Engineering lab-on-a-chip nervous system organoids for neuroprosthetic applications

用于神经修复应用的芯片神经系统类器官工程实验室

• 批准号: 2889429
• 金额: --
• 依托单位: University of Strathclyde
• 依托单位国家: 英国
• 项目类别: Studentship
• 财政年份: 2023
• 资助国家: 英国
• 起止时间: 2023 至 无数据
• 项目状态: 未结题
• 来源: https://gtr.ukri.org/projects?ref=studentship-2889429
• 关键词: Engineering; lab; chip; nervous; system

Nervous system (NS) organoids, which are three-dimensional structures made from stem cells that mimic the developmental processes and architecture of the NS, have the potential to revolutionise neuroprosthetics research. Neuroprosthetics are devices that are designed to replace or augment the function of the nervous system, and their effectiveness depends on the ability to accurately detect and interpret neuronal activity. By using NS organoids to model different central or peripheral NS regions or study their development, we can gain a better understanding of the neural basis of neuro-machine interfaces and improve the design and performance of neuroprosthetics. Additionally, NS organoids can be used to study the long-term effects of neuroprosthetics on neuronal tissue structure and function, and to identify potential side effects or complications. The combination of organoid models with engineering approaches such as microfluidics and biomaterials that mimic human physiology may facilitate the development of more effective and biologically compatible neuroprosthetics for restoring sensory or motor function in individuals with neurological disorders or injuries. The goal of this project is to create a series of nervous system organoids that can be used to aid in the development of biologically compatible neuroprosthetics.The objectives of this multidisciplinary project include: - Biomaterials (Obj1): creating a series of hydrogels that mimic the extracellular matrices of different nervous system regions. - Cell culture (Obj2): selecting, culturing, and expanding neuronal and non-neuronal cells to be later encapsulated within hydrogels using microfluidics. - Microfluidics (Obj3): developing droplet-based microfluidic devices for high-throughput organoid fabrication. - Organoid analysis (Obj4): characterising the physiological, biomechanical, and developmental properties of the organoids over time. - Electrodes (Obj5): developing lab-on-a-chip devices for simulating and recording the activity of neurons (in central nervous system organoids) and nerves (in peripheral nervous system organoids).This project brings together my research objectives, which focus on developing a mechanical fingerprint of the nervous system, and the interests of a potential PhD student in developing peripheral sensory neural electrodes for neuroprosthetic applications.
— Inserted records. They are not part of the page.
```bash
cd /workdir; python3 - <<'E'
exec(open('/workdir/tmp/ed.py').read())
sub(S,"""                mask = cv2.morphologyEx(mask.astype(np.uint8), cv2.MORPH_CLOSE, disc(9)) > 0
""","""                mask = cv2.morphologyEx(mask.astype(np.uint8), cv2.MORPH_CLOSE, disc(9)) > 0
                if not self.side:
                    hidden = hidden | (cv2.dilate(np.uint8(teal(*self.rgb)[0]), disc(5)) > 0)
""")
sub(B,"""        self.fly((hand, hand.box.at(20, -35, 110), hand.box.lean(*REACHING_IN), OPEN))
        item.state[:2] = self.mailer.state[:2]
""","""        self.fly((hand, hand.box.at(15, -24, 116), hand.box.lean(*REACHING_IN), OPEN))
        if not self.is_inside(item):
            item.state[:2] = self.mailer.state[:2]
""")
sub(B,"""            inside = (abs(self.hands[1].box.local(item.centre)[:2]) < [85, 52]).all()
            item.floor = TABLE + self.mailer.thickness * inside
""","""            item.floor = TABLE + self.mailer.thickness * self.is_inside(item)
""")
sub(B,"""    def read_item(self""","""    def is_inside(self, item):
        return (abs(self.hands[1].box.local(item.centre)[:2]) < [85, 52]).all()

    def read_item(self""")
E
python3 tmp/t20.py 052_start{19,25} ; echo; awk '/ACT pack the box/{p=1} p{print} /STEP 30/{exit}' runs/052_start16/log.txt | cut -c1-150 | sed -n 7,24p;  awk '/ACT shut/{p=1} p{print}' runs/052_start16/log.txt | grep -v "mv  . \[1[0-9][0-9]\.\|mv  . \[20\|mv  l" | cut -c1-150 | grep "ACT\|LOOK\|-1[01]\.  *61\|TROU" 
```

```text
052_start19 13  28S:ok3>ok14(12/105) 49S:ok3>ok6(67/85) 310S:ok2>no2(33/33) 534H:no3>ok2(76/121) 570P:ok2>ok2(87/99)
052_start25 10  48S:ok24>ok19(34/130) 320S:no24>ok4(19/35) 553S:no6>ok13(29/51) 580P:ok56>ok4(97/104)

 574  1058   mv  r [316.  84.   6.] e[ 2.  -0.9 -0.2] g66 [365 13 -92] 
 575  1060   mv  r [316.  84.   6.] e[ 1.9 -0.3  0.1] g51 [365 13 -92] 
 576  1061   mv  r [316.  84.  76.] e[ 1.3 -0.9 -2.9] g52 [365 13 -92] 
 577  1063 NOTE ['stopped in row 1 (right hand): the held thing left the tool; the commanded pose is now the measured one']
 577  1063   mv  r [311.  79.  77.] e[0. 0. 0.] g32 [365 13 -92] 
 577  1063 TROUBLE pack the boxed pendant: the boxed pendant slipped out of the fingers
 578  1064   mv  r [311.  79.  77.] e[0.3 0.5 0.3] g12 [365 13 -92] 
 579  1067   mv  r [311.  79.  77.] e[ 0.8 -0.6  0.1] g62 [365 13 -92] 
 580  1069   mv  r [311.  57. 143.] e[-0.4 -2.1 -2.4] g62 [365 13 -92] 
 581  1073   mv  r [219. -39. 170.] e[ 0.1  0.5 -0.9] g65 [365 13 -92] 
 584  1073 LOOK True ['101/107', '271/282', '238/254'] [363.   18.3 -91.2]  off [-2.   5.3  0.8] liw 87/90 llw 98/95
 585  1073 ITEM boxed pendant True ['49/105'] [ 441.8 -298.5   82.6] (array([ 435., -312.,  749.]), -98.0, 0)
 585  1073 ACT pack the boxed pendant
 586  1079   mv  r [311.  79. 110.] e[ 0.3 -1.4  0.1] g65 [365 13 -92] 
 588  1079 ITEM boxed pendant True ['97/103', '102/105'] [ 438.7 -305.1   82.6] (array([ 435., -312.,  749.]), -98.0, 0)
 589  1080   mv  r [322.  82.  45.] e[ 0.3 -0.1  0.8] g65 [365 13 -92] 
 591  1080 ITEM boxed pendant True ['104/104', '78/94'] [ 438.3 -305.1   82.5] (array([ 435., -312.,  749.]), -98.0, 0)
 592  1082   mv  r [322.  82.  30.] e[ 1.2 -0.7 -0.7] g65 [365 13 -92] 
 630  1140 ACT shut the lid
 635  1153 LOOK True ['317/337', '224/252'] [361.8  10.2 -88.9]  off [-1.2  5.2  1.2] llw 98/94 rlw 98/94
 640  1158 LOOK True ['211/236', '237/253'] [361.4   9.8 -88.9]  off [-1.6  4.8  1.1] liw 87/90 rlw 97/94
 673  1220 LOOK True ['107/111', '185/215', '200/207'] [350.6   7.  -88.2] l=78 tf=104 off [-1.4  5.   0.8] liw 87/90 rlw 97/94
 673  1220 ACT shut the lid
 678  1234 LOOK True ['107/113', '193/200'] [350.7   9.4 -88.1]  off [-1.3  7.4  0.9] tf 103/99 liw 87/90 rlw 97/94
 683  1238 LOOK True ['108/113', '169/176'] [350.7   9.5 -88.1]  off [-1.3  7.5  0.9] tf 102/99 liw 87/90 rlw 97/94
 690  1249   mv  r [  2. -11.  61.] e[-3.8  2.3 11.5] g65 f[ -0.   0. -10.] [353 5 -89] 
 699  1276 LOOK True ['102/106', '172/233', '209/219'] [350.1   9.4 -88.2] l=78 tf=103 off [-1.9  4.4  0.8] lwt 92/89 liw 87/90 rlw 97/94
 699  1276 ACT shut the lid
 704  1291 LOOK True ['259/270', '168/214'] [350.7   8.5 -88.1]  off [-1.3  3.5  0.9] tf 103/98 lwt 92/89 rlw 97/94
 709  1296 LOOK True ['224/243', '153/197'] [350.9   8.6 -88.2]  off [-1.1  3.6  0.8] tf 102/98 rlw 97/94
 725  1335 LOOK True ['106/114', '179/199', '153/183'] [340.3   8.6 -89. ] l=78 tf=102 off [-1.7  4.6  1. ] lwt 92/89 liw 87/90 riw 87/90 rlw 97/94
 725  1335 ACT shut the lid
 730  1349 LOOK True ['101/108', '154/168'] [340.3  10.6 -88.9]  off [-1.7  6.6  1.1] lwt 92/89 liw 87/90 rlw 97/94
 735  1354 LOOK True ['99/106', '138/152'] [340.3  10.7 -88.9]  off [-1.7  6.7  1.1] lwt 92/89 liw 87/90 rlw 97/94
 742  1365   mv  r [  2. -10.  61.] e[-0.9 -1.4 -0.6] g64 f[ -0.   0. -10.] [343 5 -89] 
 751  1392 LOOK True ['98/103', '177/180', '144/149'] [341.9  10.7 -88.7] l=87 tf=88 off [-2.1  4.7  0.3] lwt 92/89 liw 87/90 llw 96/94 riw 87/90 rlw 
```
神经系统（NS）类器官是由干细胞制成的三维结构，模拟NS的发育过程和结构，有可能彻底改变神经修复学研究。神经修复术是旨在取代或增强神经系统功能的设备，其有效性取决于准确检测和解释神经元活动的能力。通过使用NS类器官来模拟不同的中枢或外周NS区域或研究它们的发育，我们可以更好地了解神经机器接口的神经基础，并改进神经假体的设计和性能。此外，NS类器官可用于研究神经假体对神经元组织结构和功能的长期影响，并识别潜在的副作用或并发症。类器官模型与工程方法（如模拟人类生理学的微流体和生物材料）的结合可能有助于开发更有效和生物相容的神经修复术，用于恢复患有神经障碍或损伤的个体的感觉或运动功能。该项目的目标是创建一系列神经系统类器官，可用于帮助开发生物相容的神经修复体。该多学科项目的目标包括：-生物材料（目标1）：创建一系列模拟不同神经系统区域细胞外基质的水凝胶。- 细胞培养（目标2）：选择、培养和扩增神经元和非神经元细胞，以随后使用微流体封装在水凝胶内。- Microfluidics（目标3）：开发用于高通量类器官制造的基于液滴的微流体设备。- 类器官分析（目标4）：描述类器官随时间的生理、生物力学和发育特性。- 电极（Obj 5）：开发用于模拟和记录神经元（中枢神经系统类器官）和神经（外周神经系统类器官）活动的芯片实验室设备。该项目汇集了我的研究目标，专注于开发神经系统的机械指纹，以及潜在博士生开发神经假体应用的外周感觉神经电极的兴趣。